The thalassaemia are recessively inherited haemoglobin disorders with profound implications for individuals, families, and health services. In the United Kingdom they occur mainly in certain minority ethnic communities, but prevalence varies within these communities. Around 3-10% of Indians, 4.5% of Pakistanis, 8% of Bangladeshis, 17% of Cypriots, 0.5-1% of Afro-Caribbean’s, and 0.1% of the indigenous British carry thalassaemia. Carrier couples have a one in four chance in every pregnancy of having a child with a major thalassaemia. Unlike some other genetic disorders, the thalassaemias are common and manageable, requiring, as a minimum, regular blood transfusions and iron chelation treatment to prevent iron overload.
Uptake of early prenatal diagnosis by informed couples at risk for thalassaemia is high: when counseled in the first trimester over 90% of British Cypriots and over 70% of British Indians and Pakistanis request prenatal diagnosis. Informing couples later in pregnancy leads to lower uptake of prenatal diagnosis by British Pakistanis. With optimal carrier screening and counseling, this high uptake should be reflected in the number of prenatal diagnoses actually done, but the national audit showed that this is the case only for British Cypriots. Only 50% of Indian couples at risk and 33% of Pakistani couples actually had a prenatal diagnosis, the proportion for Pakistanis ranging from 0% to 60% by regional health authority.
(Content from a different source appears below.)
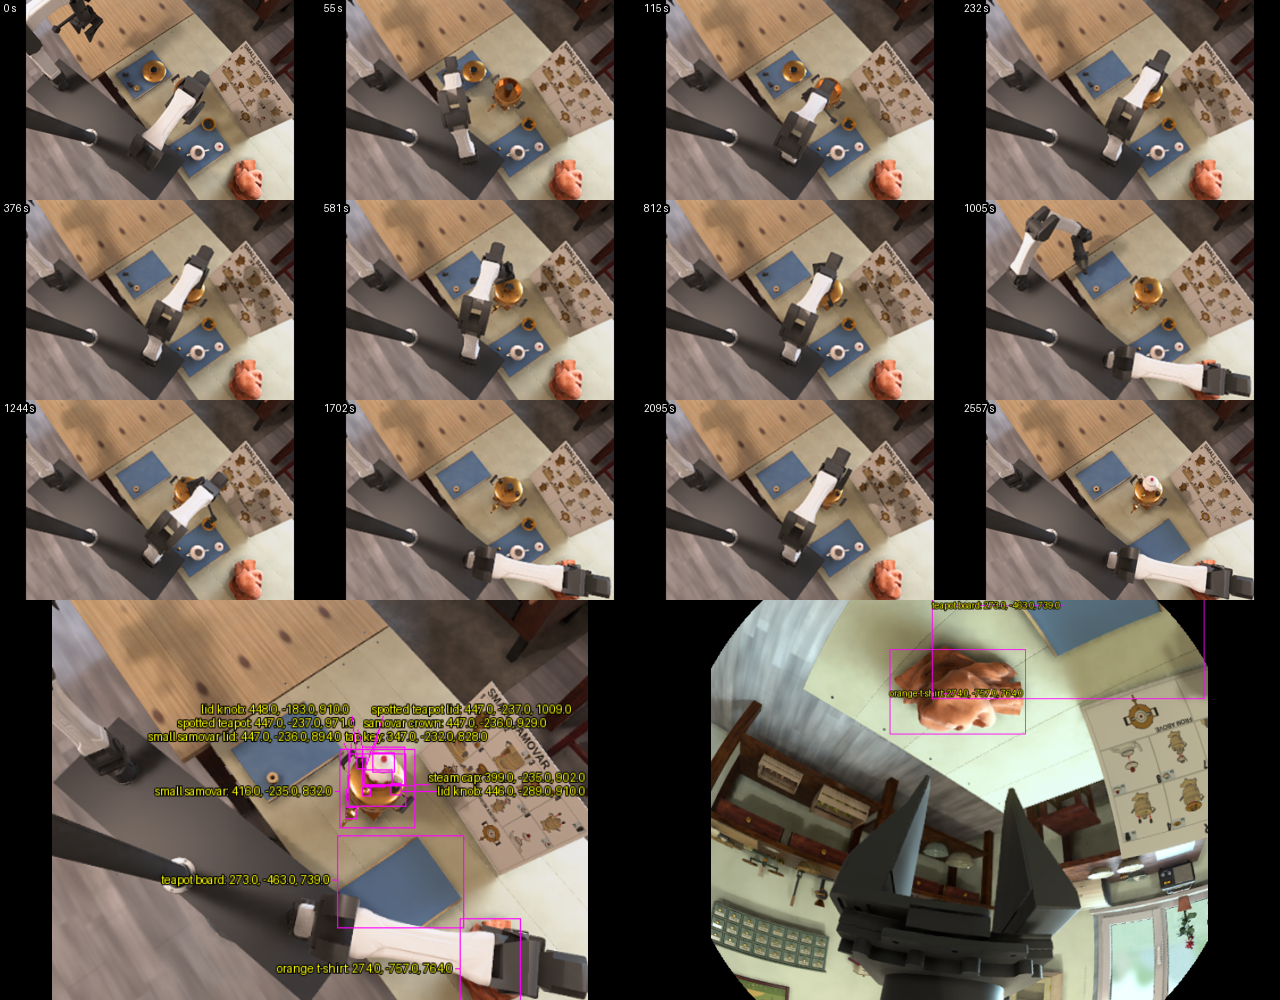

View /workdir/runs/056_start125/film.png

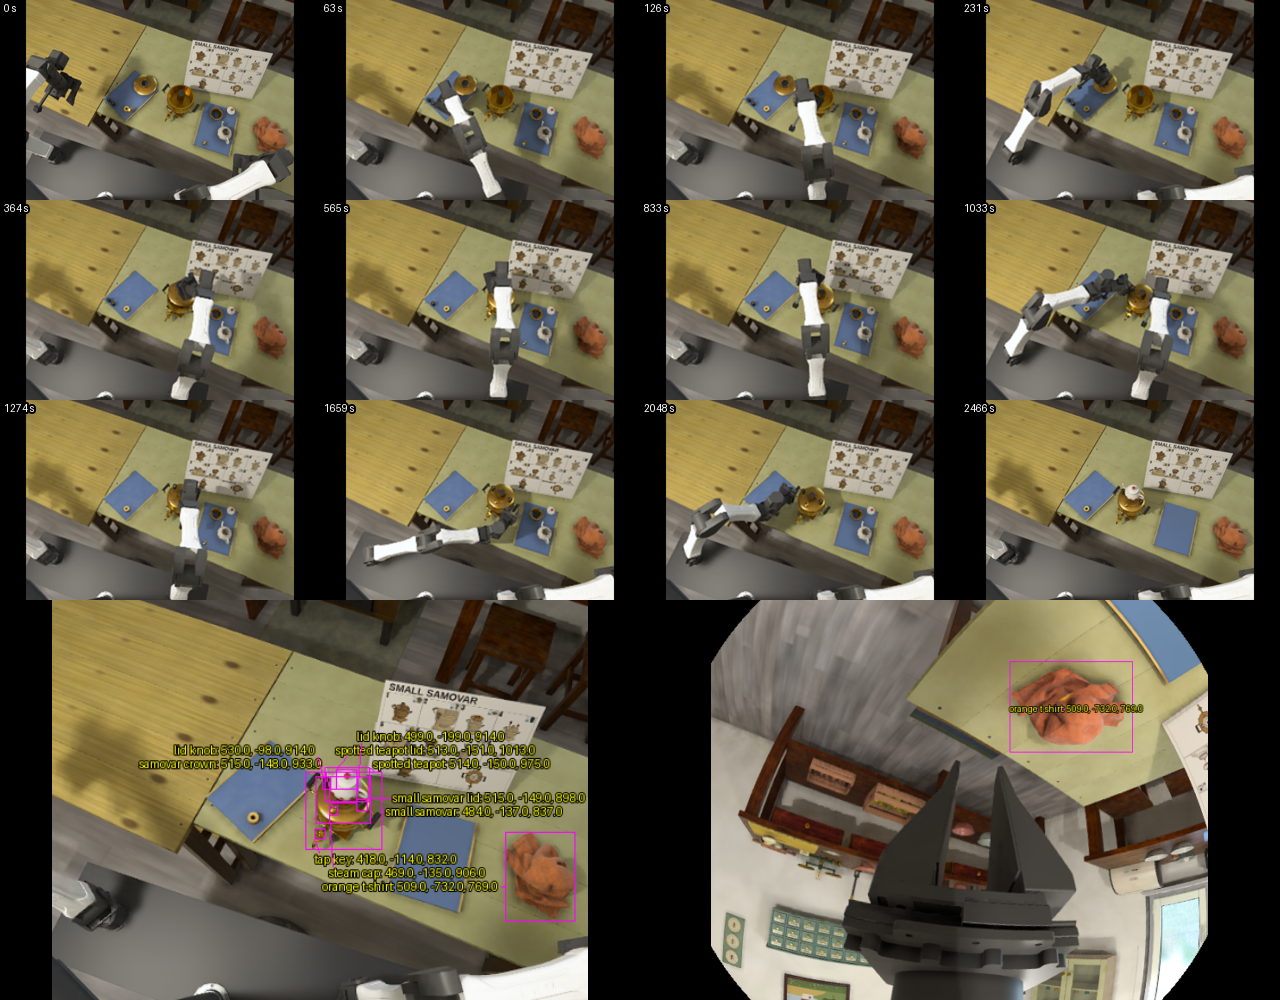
What underlies these discrepancies, and what can be done about them? Cypriots are distinguished from other groups by a high level of awareness of thalassaemia among health workers and the community. Historically, thalassaemia major has been seen as a problem for Mediterranean populations, and concerted awareness campaigns have greatly reduced its birth prevalence in the Mediterranean area. For example, in Cyprus there are now almost no new affected births. The messages from the intensive Cypriot education campaign have washed over to the UK and have been reinforced by support groups and local health services. Most British Cypriots request carrier testing before marriage or in early pregnancy, so community awareness reinforces health workers’ awareness. Though prenatal diagnosis is available in India and Pakistan, there have been no education campaigns in these countries that might raise community awareness in the United Kingdom. Health workers are usually not aware that Asians are at risk of thalassaemia. The recently completed thalassaemia module of the Royal College of Physicians’ confidential inquiry into counseling for genetic disorders has shown that many districts with a large Asian population have inadequate screening policies, so that risk is often not identified or is identified too late in pregnancy for prenatal diagnosis to be acceptable. Hence most new thalassaemic births are now among the British Asian community.
Clearly, increased awareness among health workers and populations at risk is required for services to improve. In particular, primary health care providers need to become more involved in screening and counseling for haemoglobin disorders than they are at present.